Thirty years after the marketing of a first genetically modified tomato, resistant to rot, the Flavr Savr, which had disappeared from the market for a long time, super-tomatoes with improved taste and virtues which were obtained by help of new genome editing technologies. These technologies, such as CRISPR-Cas9, which are very different from the transgenesis used in the creation of traditional genetically modified organisms (GMOs), are poised to revolutionize the world of agriculture.
On November 13, Chinese researchers stated in the journal Nature having designed a tomato that is 30% sweeter than commercially grown varieties. To do this, the researchers used CRISPR-Cas9 technology to inactivate two genes present in the tomato genome which control the sugar content of the fruit. By blocking these two genes, the glucose and fructose contents of tomatoes increased by 30%, without affecting fruit size and crop yield.
A tomato rich in gamma-aminobutyric acid (GABA), a compound believed to be able to lower blood pressure and help relax, has also been developed using the CRISPR-Cas9 technique and marketed by the young company Sanatech Seed from the University of Tsukuba, Japan. Sanatech Seed even received the green light in September 2021 to market this red Sicilian tomato containing four to five times more GABA than traditional tomatoes, in this country, where people are fond of foods and drinks enriched with this acid amine. This tomato, in which we have simply neutralized a gene, is the first plant whose genome has been modified by CRISPR-Cas9 to have been commercialized.

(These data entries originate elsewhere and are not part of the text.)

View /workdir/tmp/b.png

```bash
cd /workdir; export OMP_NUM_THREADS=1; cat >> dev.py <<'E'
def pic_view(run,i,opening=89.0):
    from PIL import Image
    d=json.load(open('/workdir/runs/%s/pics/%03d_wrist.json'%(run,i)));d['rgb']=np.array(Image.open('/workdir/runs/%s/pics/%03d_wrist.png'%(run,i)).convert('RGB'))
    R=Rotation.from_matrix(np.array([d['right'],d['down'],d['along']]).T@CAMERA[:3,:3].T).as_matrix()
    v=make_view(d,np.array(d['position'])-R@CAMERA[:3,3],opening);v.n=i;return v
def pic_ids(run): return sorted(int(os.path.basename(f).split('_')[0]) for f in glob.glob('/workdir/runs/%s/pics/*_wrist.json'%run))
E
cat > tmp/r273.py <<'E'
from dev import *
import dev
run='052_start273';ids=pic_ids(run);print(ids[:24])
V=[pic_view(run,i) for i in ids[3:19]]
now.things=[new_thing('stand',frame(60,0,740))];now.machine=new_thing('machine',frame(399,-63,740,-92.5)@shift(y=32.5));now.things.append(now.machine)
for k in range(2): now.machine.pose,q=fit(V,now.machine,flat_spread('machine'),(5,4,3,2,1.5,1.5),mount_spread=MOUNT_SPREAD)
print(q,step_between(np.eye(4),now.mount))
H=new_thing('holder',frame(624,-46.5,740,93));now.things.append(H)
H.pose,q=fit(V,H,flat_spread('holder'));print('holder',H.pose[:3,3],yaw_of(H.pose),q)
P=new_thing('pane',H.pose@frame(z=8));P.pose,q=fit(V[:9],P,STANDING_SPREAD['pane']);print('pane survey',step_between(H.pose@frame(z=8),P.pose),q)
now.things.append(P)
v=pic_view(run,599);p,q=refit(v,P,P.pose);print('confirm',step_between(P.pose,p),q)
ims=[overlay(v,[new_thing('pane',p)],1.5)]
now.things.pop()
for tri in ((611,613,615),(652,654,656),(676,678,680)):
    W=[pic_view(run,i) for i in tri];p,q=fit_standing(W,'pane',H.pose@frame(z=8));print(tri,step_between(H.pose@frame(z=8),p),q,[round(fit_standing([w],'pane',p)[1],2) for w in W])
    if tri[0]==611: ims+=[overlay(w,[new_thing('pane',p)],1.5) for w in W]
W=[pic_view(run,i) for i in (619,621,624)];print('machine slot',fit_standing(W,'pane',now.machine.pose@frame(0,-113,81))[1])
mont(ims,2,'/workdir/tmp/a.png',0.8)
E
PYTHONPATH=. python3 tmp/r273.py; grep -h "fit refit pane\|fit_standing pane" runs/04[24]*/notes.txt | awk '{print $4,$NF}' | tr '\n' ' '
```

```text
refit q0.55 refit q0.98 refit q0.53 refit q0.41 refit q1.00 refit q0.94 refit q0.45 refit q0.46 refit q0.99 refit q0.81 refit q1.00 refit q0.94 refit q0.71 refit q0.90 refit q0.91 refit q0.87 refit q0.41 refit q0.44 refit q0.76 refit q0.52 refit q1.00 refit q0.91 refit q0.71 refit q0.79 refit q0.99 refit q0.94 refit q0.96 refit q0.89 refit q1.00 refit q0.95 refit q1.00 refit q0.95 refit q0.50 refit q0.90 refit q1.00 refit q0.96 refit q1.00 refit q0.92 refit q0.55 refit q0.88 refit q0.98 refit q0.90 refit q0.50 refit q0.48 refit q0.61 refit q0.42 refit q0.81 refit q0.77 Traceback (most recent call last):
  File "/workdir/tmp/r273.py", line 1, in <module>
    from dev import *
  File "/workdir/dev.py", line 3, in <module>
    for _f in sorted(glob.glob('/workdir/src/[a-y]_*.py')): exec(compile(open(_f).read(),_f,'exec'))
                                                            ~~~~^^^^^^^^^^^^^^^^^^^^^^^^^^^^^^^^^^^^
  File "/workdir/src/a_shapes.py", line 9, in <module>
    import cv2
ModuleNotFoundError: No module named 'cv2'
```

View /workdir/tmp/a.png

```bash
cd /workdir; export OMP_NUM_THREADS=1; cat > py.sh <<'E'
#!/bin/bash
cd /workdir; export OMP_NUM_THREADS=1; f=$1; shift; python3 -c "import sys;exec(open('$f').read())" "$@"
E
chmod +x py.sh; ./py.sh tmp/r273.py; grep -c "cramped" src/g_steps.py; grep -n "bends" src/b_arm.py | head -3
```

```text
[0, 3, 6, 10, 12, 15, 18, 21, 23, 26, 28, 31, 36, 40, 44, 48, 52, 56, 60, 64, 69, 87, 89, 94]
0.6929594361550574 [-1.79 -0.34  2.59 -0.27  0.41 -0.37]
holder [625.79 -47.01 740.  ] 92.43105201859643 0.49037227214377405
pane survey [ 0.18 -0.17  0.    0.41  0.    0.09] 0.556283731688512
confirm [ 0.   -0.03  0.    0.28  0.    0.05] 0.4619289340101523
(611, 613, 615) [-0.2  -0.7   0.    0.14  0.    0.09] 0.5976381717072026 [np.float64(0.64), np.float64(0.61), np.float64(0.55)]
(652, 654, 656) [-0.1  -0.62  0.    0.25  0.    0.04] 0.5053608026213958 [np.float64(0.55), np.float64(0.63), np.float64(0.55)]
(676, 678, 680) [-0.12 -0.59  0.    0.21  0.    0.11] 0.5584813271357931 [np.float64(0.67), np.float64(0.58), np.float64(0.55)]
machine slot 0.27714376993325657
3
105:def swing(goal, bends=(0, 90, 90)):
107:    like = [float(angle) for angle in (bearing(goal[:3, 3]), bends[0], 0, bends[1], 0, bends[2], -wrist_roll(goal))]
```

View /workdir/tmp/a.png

“Small adjustment on a gene”
But how do these new genome editing technologies, the main one of which is CRISPR-Cas9, differ from transgenesis used to produce GMOs or, to be more precise, transgenic plants? Essentially, “genome editing techniques make it possible to make a small adjustment, a small adjustment, to a gene that the plant possesses. We do not insert any foreign DNA, unlike what we do for GMOs [traditionnels] “, summarizes Jaswinder Singh. This professor in the Department of Plant Sciences at McGill University gives the example of GMOs, such as BT corn, to which a bacterial gene was added that was not present in the genome of these plants. BT corn contains a gene from the bacteria Bacillus thuringiensiswhich confers resistance to harmful insects, including the moth.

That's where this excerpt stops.